28. A car can hold 3 people in the front seat and 4 in the back seat. In how many ways can 7 people be seated in the car if 2 particular people must sit in the back seat and 1 particular person is the driver?

ways in which those 2 people can sit: 4P2 (selecting 2 seats out of 4)
ways in which the other people can sit: 4!
total: 4P2 x 4! = 288

Ahh okay. So in this question do we just disregard the driver since they are confined to one position?

 

[Timothy.Siu]

Just a sugestion. There are 7! different arrangements. In all of those, either "e" is before "i" or "i" is before "e". If you consider all the arrangements where "e" is before "i", there will be EXACTLY the same number of arrangments where "i" is before "e" (as you simply interchange e with i)

So "e" precedes "i" in half of the total no. of arrangements. = 0.5 x 7! = 2520

Your reasoning is more mathematically correct though. Dno if they'd accept this.

thats the way i would do it.

 

[lychnobity]

Ahh okay. So in this question do we just disregard the driver since they are confined to one position?

yes

 

[Smilebuffalo]

23.ii.
working it out similarly to the above question,
if e is in the first position, i can be in three positions and the rest are 5P5.
if e is in the second position, i can be in two positions and the rest are 5P5.
if e is in the third position, i can be in one position and the rest are 5P5.
which makes..

This question seems a bit ambiguous. Did it mean that there has to be exactly 3 letters between e and i? Or did it mean a minimum of 3 letters between e and i? You're solution assumes 3 or more letters apart right? :S

 

[ninetypercent]

Ahh okay. So in this question do we just disregard the driver since they are confined to one position?

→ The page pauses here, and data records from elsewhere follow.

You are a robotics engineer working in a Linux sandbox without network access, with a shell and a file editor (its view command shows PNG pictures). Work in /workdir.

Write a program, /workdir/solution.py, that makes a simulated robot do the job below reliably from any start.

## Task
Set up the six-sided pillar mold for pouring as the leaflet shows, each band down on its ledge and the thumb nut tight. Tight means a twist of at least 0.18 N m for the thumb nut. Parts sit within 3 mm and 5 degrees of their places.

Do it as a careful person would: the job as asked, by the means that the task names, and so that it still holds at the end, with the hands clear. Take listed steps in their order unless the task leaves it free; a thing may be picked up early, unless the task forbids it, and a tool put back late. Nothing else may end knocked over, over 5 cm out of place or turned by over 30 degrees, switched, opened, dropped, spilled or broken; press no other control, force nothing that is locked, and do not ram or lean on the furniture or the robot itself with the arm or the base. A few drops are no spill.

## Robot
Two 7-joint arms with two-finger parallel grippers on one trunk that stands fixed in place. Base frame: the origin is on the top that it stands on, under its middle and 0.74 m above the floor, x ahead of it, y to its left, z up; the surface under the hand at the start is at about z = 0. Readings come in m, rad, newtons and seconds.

yeah you can, but the theory behind it is that you multiply by one

This question seems a bit ambiguous. Did it mean that there has to be exactly 3 letters between e and i? Or did it mean a minimum of 3 letters between e and i? You're solution assumes 3 or more letters apart right? :S

ii) there are 3 letters between e and i (answer = 720)

its exactly three letters. hermand's solution is assuming ONLY 3 letters apart.

 

[lychnobity]

This question seems a bit ambiguous. Did it mean that there has to be exactly 3 letters between e and i? Or did it mean a minimum of 3 letters between e and i? You're solution assumes 3 or more letters apart right? :S

hmm I read the question. Seems it requires exactly 3 letters in between

23. Find the number of arrangements of the letters in the word pencils if:

ii) there are 3 letters between e and i (answer = 720)

There are 3 ways for the e & i to be separated (look down, I think from what you didn't get from hermand's solution is the arrangement can be taken from both ends), 5! to arrange the other letters, and 2 for the e & i to swap places

3 x 2 x 5! = 720

E __ __ __ I __ __
__ E __ __ __ I __
__ __ E __ __ __ I

 

[Smilebuffalo]

nevermind. lychnobity clarified it.

 

[hermand]

yeah you can, but the theory behind it is that you multiply by one



ii) there are 3 letters between e and i (answer = 720)

its exactly three letters. hermand's solution is assuming ONLY 3 letters apart.

no, my sol'n considers anything more than three letters apart. i don't understand why i got the same answer? cause it didn't say exactly three letters apart i assumed it meant at least.

EDIT; realised what i did. cause i assumed e still had to precede i because when i did it that way (was going to do it as their positions being interchangeable too) i got the given answer.

damn being given the answer. it confussed me.